False widow spiders belong to the genus Steatoda and the term is most often used in reference to three species found in association with or near buildings and gardens, Steatoda bipunctata, Steatoda grossa and Steatoda nobilis. All have globular shaped bodies and their name derives from the fact that they are commonly mistaken for black widow spiders which are in a different genus (Lactrodectus), but the same family (Theridiidae). Black widow spiders are not found in the UK but are very rarely unintentionally imported. Click here to download our information sheet on false widow spiders (or here to find out how to order commercially printed copies).
The False Widow Species
Steatoda bipunctata (sometimes known as the 'rabbit hutch spider') is usually the smallest of the three and a very common spider of sheds and outbuildings. Its body, which rarely exceeds 7mm in length for mature females and 5mm for males, is dark and shiny with a pattern, when present, comprising a whitish line around the front and sometimes a white stripe down the centre (see photo). The impressed dots on the abdomen from which it gets its scientific name are not easily visible with the naked eye. A distribution map for this common and widespread native species can be viewed by going to the Society's Spider Recording Scheme website.
Steatoda grossa has a body length when mature of around 10 mm for adult females and again males are generally smaller. It is variable in appearance, with only juveniles and adult males usually having a pattern and adult females often having none.
This native species has become more frequent in the south-east and is probably spreading north, with records as far north as the Orkneys as can be seen on the distribution map.

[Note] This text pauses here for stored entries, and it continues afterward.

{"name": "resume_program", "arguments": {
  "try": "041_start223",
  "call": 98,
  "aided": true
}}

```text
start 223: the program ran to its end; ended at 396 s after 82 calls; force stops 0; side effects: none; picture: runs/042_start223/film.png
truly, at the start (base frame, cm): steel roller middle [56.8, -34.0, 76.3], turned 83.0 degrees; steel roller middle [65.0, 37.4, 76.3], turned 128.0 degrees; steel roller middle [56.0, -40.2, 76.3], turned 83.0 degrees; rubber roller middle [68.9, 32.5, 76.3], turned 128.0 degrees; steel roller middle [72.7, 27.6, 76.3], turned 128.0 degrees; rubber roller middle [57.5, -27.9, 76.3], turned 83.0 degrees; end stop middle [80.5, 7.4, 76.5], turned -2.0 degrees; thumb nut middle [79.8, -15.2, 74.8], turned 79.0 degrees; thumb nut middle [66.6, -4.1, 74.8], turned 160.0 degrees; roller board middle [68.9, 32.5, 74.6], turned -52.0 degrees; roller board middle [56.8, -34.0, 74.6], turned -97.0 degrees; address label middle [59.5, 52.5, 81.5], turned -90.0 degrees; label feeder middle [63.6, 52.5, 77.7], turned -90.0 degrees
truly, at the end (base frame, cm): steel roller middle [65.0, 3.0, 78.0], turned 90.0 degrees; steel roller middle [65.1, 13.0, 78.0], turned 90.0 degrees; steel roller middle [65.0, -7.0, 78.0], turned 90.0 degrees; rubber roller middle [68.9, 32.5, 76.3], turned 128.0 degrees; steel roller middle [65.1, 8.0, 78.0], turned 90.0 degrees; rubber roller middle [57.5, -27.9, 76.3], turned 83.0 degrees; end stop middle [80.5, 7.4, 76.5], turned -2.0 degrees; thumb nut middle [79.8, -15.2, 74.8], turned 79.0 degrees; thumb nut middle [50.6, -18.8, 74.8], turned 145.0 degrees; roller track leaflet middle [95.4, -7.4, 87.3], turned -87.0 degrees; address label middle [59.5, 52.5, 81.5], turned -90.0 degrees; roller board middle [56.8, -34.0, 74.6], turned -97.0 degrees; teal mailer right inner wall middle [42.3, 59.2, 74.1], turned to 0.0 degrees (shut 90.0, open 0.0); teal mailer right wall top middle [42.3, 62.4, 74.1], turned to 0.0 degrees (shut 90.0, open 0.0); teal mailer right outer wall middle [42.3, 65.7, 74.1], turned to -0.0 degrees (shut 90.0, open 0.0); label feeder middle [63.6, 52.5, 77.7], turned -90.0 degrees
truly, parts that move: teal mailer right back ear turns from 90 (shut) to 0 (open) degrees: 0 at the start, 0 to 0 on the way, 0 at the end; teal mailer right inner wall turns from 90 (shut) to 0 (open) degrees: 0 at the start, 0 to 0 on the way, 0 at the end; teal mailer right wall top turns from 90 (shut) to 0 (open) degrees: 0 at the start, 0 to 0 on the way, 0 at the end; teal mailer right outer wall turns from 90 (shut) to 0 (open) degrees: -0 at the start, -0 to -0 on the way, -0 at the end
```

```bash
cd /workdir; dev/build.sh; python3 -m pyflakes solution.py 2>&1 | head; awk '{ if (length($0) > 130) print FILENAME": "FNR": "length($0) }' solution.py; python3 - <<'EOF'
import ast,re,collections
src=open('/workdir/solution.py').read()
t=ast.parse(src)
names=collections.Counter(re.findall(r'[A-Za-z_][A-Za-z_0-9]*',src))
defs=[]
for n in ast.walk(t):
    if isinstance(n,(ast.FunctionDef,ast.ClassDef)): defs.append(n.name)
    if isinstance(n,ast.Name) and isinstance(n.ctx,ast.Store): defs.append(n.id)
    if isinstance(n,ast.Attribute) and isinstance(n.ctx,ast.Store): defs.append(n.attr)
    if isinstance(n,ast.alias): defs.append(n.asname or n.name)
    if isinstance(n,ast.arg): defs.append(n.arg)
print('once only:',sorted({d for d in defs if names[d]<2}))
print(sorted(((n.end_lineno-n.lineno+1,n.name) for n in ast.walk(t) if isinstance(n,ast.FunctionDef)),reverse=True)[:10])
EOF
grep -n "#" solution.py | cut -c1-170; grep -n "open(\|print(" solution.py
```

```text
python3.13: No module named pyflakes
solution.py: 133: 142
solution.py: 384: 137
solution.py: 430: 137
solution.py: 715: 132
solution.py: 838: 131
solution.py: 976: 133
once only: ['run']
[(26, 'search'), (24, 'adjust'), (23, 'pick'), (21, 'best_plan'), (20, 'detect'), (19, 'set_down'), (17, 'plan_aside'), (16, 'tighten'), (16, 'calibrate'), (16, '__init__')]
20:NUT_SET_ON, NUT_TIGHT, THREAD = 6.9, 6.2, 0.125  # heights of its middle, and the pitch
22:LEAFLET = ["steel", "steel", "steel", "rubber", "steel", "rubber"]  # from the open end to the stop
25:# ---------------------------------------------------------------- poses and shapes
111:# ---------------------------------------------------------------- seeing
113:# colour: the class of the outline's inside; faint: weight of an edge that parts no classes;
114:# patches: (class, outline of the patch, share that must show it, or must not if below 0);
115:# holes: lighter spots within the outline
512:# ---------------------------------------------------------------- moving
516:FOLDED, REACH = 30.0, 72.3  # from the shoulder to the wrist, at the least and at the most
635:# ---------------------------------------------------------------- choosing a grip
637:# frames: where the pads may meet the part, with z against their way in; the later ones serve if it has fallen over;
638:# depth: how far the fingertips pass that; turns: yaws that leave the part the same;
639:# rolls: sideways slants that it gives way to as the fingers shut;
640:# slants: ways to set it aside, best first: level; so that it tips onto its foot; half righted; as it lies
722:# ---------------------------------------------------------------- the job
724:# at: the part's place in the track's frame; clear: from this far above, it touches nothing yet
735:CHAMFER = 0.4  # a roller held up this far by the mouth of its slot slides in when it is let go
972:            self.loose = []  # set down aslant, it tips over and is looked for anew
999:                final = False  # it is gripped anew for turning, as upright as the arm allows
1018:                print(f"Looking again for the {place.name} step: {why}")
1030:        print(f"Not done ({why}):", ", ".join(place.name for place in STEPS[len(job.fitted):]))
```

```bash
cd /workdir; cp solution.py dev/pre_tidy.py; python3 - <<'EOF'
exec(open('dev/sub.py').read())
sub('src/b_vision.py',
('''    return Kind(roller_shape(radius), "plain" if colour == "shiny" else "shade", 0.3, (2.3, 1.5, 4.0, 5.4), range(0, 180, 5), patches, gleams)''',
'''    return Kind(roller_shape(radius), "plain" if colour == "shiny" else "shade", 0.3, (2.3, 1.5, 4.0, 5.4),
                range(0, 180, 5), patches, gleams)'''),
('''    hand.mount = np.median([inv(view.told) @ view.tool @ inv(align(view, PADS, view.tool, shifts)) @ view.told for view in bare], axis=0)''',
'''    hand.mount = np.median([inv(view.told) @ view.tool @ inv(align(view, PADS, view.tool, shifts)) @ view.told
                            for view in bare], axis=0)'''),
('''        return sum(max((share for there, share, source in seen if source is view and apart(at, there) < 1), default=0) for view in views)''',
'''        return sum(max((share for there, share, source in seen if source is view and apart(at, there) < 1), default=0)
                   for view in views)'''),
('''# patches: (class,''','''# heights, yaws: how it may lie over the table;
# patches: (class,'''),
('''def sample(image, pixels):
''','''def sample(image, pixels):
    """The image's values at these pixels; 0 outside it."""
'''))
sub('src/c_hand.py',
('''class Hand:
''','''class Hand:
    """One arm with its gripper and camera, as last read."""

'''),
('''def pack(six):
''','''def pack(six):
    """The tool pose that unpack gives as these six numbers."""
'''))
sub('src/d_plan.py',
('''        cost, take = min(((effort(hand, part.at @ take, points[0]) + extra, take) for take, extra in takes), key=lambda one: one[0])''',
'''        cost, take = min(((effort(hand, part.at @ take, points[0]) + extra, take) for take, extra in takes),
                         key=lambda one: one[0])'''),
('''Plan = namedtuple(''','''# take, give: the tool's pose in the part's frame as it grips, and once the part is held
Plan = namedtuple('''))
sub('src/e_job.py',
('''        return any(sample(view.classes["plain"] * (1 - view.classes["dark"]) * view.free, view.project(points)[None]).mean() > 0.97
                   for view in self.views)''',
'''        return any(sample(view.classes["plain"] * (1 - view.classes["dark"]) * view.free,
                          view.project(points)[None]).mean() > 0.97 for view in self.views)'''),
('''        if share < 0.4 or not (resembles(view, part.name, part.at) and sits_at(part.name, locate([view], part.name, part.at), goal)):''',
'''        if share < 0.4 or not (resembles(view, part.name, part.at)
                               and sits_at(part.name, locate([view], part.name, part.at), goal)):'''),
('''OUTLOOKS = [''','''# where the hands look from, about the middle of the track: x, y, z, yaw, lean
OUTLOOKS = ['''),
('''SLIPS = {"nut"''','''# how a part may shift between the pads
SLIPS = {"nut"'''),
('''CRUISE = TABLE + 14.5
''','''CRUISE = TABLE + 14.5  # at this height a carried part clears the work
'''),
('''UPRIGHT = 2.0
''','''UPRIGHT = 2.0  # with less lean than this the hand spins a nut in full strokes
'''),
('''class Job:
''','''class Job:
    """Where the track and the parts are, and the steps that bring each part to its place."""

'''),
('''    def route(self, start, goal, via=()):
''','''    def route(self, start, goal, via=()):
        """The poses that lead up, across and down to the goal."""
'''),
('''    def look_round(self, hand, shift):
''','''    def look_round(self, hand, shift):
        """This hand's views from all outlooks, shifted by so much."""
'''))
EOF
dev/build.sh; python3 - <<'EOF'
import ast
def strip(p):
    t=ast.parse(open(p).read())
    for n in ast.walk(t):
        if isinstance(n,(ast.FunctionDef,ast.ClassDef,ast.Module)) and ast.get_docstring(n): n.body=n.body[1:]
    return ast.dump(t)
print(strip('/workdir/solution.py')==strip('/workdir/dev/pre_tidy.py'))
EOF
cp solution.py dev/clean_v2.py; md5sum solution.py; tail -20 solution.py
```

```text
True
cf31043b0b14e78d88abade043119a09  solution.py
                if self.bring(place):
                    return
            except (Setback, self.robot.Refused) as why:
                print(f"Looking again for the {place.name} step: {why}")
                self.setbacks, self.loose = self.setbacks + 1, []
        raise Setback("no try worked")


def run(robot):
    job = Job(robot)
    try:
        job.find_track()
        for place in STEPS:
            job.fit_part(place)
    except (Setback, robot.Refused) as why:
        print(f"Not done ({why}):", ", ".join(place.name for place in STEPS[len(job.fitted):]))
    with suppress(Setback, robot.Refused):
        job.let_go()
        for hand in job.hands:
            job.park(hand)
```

Steatoda paykulliana sometimes occurs in imported grapes and other fruit and is often misidentified as a Black Widow, Lactrodectus mactans or a Redback spider, Lactrodectus hasselti. It can deliver a painful bite but the venom is quite mild in its effect.
The true Black Widow spider can easily be distinguished from the preceding species. It is black with a distinctive bright red 'hour-glass' mark on the underside of its abdomen.
Steatoda nobilis, the 'noble false widow', is the largest of the false widows with a maximum body length of 14mm for females and 10mm for males. The body pattern shown on the photo is typical but it can be less pronounced, especially in females. Unlike Steotoda bipunctata and S. grossa, which are native to this country, this spider is thought to have been introduced to the UK and was first recorded at Torquay in 1879. For the next 100 years or so it was confined to a few populations along the south coast but it is now spreading, probably as a result of global warming. By the end of 2015 it had reached Lincolnshire and North Wales; see distribution map on the SRS web site.
False widow webs are a tangled scaffold of silk with the spiders usually confined to a crack or crevice in the wall or similar structure. These spiders should not be confused with Amaurobius similis, which has a similar body pattern and is a common species found on walls, fences, garages and outbuildings, the web of which is a lace-like pattern of irregular silk surrounding a hole, often with a blueish tinge.
Only a very small number of the larger species of British spiders have fangs capable of penetrating human skin. There have been a number of reports of people being bitten by spiders and false widows are often the focus of this, particularly in the media. However, it is difficult to obtain accurate evidence as those complaining of bites often do not see the spider but assume they are the culprit because of the absence of a bee or wasp. Alternatively, they only get a brief glimpse. Rarely is a spider captured and an accurate identification carried out.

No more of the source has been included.